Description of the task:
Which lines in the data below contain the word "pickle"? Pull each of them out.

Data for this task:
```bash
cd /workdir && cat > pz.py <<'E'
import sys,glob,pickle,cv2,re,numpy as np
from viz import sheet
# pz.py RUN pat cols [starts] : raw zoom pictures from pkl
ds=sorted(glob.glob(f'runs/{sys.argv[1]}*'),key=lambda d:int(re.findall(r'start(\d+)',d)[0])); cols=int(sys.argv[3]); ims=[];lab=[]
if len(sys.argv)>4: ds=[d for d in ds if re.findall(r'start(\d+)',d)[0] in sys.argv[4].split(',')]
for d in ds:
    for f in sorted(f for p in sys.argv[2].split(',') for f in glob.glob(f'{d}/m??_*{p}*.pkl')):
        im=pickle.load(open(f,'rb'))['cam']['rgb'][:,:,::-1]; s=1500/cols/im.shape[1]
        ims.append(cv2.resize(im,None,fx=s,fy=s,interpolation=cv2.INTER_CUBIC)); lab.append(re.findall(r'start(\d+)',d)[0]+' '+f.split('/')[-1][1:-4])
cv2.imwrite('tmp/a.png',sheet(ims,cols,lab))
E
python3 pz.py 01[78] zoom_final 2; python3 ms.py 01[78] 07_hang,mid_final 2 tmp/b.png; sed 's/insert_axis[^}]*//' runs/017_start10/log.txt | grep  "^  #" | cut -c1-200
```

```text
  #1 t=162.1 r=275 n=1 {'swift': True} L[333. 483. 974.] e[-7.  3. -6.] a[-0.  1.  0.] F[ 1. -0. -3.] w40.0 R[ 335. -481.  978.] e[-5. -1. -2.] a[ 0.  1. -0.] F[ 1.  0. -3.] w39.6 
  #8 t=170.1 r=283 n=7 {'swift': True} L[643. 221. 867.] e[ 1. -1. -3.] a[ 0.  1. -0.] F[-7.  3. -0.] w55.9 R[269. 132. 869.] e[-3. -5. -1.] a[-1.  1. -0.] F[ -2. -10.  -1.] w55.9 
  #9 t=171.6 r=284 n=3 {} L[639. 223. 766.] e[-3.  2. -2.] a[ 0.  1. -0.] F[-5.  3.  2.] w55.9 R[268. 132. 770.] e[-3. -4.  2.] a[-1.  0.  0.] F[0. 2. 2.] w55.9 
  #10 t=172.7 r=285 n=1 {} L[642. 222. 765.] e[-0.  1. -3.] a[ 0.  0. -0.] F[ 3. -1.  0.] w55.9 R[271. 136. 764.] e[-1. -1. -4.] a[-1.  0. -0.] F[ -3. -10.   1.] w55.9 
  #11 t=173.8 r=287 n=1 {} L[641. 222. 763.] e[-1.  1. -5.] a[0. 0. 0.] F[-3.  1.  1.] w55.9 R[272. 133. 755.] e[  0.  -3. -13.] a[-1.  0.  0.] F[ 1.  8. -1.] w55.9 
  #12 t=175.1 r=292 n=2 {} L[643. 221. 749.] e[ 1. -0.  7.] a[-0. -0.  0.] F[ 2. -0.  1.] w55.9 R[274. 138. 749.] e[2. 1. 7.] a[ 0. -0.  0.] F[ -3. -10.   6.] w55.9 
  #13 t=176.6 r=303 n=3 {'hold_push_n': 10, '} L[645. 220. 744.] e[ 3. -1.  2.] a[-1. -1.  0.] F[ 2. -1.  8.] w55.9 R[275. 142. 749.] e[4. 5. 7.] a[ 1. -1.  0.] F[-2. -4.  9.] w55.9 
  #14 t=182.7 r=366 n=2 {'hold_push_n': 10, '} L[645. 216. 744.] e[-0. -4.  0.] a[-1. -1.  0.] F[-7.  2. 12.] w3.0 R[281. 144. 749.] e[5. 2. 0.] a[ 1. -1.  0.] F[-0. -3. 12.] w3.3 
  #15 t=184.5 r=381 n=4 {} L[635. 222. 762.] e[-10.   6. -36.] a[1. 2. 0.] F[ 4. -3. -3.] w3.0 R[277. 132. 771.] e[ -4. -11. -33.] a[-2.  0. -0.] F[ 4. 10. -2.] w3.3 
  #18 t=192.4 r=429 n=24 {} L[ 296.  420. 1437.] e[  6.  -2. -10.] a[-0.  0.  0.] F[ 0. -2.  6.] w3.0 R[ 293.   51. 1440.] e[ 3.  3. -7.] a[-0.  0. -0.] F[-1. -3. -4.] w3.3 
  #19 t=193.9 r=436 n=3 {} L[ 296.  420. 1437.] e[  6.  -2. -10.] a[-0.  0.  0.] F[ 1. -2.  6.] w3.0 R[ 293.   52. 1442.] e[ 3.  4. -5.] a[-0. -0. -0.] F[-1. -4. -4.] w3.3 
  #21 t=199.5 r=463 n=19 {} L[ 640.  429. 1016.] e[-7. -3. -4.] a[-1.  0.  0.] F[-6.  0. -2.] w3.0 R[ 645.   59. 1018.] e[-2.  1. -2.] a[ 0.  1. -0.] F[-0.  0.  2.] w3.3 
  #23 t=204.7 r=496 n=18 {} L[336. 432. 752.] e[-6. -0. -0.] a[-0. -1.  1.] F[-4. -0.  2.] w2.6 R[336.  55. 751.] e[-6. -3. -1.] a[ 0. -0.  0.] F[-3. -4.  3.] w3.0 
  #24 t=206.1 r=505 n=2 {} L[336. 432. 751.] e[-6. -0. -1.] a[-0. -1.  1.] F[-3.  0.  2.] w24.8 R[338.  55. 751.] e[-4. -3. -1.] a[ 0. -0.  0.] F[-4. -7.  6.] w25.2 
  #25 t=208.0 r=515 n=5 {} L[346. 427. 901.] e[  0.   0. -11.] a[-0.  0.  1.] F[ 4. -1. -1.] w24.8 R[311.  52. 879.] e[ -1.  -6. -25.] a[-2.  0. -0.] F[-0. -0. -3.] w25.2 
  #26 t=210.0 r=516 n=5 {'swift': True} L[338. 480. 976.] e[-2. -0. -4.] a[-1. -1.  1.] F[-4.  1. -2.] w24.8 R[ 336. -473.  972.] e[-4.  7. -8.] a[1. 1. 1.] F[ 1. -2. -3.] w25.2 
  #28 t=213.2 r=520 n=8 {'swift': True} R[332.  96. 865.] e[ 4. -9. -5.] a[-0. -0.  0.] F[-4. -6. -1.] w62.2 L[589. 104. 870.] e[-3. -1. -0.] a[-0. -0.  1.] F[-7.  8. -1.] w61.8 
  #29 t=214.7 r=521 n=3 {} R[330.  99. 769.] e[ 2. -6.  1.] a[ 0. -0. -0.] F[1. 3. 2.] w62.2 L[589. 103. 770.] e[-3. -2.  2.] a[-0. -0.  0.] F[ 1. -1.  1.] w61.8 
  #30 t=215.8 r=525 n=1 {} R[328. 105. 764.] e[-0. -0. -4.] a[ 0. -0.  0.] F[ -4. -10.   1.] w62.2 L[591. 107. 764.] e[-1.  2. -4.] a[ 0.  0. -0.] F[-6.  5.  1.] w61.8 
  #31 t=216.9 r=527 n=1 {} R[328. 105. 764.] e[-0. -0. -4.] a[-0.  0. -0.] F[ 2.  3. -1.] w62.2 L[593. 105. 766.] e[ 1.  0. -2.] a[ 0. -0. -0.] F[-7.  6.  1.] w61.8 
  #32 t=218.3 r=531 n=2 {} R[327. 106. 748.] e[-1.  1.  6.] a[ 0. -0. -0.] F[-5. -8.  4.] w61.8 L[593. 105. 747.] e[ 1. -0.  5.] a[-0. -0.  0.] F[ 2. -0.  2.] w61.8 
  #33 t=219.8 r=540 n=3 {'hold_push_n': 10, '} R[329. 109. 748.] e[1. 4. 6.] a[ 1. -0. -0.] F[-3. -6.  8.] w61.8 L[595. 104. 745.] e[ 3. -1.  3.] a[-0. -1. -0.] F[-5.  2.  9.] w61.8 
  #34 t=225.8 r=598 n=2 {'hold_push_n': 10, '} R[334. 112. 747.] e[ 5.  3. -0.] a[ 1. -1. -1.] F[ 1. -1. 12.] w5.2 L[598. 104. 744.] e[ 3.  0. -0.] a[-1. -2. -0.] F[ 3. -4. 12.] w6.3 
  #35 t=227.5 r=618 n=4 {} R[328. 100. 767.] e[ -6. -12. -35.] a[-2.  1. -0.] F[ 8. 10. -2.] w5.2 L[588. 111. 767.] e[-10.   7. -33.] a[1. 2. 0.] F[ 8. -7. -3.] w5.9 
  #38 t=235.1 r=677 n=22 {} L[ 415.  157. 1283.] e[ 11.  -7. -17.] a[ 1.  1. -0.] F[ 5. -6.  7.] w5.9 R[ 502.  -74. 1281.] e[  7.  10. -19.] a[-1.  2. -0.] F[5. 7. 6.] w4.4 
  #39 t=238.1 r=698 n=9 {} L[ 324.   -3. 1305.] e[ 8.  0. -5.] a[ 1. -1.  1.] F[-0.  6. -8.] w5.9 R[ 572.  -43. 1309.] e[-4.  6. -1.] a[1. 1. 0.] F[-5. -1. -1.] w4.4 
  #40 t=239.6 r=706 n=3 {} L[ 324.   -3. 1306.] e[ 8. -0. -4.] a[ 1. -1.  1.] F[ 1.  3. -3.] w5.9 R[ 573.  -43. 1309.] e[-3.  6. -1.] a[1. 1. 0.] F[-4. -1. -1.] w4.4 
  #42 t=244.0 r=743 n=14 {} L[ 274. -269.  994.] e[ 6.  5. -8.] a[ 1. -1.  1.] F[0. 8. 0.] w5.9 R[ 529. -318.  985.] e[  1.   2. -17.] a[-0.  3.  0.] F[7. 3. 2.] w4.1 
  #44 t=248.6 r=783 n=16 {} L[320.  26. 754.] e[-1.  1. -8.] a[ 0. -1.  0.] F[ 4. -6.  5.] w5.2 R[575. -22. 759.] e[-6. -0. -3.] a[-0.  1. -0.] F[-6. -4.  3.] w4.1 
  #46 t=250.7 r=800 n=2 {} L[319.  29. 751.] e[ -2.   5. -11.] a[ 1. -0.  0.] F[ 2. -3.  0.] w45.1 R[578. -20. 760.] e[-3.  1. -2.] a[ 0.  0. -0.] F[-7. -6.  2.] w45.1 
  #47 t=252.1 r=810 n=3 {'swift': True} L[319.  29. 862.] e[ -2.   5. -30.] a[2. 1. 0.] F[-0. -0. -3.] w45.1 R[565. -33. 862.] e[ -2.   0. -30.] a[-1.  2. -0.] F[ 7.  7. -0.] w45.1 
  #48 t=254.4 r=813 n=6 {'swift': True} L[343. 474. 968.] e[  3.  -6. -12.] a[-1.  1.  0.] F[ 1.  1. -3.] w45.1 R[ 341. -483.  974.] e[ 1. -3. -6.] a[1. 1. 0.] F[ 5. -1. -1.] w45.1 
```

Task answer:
import sys,glob,pickle,cv2,re,numpy as np
        im=pickle.load(open(f,'rb'))['cam']['rgb'][:,:,::-1]; s=1500/cols/im.shape[1]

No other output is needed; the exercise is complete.